Saying he deplores the lack of understanding about the importance of history and tradition among today's kids "who have no tradition other than slavish devotion to pop fads, digital social media and Cheetos," Mike Crosson, publisher of SocialMediopolis.com, is especially upset about music. Said he: "My father taught me about the Big Bands and Sinatra, and while it wasn't my choice of music, I at least listened and learned when I was a teenager. Kids today don't, for the most part. They don't expand their selection and listen to classical or Latin or International music or anything else other than pop rock and rap. They seem extremely insular and opinionated and obsessed with presentation rather than substance. In a word, they are blissfully and willfully ignorant."
While I am certain this is a refrain familiar to anyone with teens under management, it made me wonder if the electronic age is solely to blame for this condition. Just as Mike's dad introduced him to the music of his formative years, so did mine, but I took a greater interest in the history and sociology that produced "We'll Meet Again" and "Autumn Leaves." If you are of a certain age, your parents were raised in the Depression, went to war in Europe or The Pacific or Vietnam and lived out the GI Bill-funded "suburban dream." The music they played was strongly associated with those eras, often a direct reflection of their experiences within them.
You could not listen to Big Band and not think of World War II. You couldn't listen to swing and early rock and roll and not conjure images of your parents in their cocktail dresses and jackets and ties (remember them?). Perhaps it is our fault that our kids have only a passing interest in our music because we don't have thunderous events to tie it back to. Although Vietnam spawned a dozen movie soundtracks, it really only produced "The Ballad of the Green Berets" as any kind of affirmative anthem, Country Joe and the Fish notwithstanding.
How do you explain to your kids that you listened to the Moody Blues on the downward slope of an acid trip or were so stoned at the Allman Brothers concerts that they were 20 rows in front of you and you don't remember seeing them? Or you left the Black Sabbath concert because you HAD to get a couple dozen donuts before the stores closed?
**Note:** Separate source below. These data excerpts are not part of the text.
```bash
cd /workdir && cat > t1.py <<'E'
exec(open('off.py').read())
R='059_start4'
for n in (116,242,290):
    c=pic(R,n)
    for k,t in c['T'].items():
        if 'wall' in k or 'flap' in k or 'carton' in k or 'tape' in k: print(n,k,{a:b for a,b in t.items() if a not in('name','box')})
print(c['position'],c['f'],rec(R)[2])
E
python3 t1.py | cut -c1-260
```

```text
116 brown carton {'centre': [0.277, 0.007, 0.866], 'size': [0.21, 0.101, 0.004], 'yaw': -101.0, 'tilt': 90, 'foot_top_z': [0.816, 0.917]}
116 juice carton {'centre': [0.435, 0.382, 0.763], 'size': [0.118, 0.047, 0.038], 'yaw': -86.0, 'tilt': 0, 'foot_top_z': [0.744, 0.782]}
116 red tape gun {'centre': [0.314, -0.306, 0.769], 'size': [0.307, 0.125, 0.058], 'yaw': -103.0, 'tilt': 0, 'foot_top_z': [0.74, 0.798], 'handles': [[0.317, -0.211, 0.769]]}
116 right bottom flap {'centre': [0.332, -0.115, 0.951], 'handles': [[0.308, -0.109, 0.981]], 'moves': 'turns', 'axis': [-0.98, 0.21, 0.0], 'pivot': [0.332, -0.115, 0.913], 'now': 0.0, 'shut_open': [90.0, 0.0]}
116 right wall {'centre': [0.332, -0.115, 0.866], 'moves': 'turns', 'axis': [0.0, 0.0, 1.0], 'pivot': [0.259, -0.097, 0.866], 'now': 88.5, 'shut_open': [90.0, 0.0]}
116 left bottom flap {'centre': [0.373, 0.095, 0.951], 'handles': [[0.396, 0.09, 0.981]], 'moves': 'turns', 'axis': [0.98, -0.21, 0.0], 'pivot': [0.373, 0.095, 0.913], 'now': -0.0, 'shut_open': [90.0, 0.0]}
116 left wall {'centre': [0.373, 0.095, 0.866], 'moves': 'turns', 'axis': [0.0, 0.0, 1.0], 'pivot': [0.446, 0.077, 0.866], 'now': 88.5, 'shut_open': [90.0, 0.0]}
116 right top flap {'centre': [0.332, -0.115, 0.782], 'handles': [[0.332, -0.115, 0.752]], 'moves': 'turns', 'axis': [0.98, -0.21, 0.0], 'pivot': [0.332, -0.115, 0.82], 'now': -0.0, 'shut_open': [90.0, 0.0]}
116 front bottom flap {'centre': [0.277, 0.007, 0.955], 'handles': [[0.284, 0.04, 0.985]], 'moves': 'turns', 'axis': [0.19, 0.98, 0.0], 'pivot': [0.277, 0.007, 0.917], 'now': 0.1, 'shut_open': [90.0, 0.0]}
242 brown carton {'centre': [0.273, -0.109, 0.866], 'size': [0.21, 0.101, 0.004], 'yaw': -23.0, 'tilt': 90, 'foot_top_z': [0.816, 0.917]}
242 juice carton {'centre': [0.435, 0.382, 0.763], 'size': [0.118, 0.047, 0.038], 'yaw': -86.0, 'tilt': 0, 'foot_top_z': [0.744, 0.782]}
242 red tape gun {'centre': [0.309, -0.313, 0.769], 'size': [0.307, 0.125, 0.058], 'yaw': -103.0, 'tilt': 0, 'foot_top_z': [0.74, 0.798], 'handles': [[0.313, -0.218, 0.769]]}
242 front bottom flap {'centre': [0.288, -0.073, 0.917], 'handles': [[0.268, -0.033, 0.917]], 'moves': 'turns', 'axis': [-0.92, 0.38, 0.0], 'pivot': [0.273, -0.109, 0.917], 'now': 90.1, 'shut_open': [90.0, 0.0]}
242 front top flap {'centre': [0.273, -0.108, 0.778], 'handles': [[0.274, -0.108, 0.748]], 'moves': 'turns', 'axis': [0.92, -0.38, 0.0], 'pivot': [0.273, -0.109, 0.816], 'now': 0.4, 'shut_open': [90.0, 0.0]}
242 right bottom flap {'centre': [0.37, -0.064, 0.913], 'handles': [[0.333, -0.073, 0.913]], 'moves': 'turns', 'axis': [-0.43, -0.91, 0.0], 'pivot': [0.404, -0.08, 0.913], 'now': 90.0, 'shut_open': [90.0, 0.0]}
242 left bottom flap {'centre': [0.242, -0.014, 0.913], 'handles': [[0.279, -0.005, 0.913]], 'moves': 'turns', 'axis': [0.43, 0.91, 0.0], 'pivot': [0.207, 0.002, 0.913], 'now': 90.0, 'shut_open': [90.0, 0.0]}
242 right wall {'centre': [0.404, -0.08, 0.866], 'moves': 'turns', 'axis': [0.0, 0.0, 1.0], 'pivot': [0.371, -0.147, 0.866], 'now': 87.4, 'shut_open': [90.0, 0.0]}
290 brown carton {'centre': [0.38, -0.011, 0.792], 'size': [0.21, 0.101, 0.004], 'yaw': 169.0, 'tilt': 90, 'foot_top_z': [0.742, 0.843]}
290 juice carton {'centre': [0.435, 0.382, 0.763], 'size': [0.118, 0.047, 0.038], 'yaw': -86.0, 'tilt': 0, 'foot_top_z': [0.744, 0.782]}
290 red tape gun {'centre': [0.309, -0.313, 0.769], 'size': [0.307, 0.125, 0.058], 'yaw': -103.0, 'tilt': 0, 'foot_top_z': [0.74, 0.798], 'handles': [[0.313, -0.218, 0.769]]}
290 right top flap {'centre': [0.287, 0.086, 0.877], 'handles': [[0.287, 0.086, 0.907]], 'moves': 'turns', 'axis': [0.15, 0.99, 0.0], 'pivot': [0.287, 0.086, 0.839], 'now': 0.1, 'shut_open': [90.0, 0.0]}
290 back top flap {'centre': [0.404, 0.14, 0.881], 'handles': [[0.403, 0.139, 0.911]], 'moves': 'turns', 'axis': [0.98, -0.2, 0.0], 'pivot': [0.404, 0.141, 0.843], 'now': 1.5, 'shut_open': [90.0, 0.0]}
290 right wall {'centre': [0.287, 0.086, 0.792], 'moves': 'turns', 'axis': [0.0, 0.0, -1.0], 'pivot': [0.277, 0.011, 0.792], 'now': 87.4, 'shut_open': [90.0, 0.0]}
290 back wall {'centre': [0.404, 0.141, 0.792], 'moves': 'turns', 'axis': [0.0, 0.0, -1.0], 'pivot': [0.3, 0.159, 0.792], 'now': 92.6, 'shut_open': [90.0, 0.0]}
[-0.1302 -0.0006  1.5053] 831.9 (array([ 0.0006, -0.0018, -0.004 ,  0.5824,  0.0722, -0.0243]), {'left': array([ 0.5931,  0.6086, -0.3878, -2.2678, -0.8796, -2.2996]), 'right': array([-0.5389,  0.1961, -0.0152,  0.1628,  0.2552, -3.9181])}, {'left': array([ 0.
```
Or that you should only listen to Harry Nilsson's "The Point" if you have the psychedelic picture booklet that came in the album or that if you go see The Rocky Horror Picture Show you have to take a squirt gun and a pocket of rice?
Somehow all of that pales in comparison to troops marching off to save freedom to the music of The Andrews Sisters and Glenn Miller. Yes, there is music associated with the anti-war movement of the 60s and 70s, the fight for civil rights and feminism, sexual liberation, and the start of the environmental movement, but John Denver was no Nat King Cole and Helen Reddy was no Billie Holiday.
All of my kids went through the phase of "discovering" the Rolling Stones or The Beatles or Jimi Hendrix, but soon moved on to hardcore ghetto rap or hip hop or whatever is featured on Rock Band. They took away no cultural context except to ask us if we were hippies. You would think that with ready online access to the music and history of the 60s, 70s and 80s that our kids would take something of an interest in whatever traditions or history developed around music when we were their age. But they don't -- not for long, anyway. Clearly, we were not The Greatest Generation.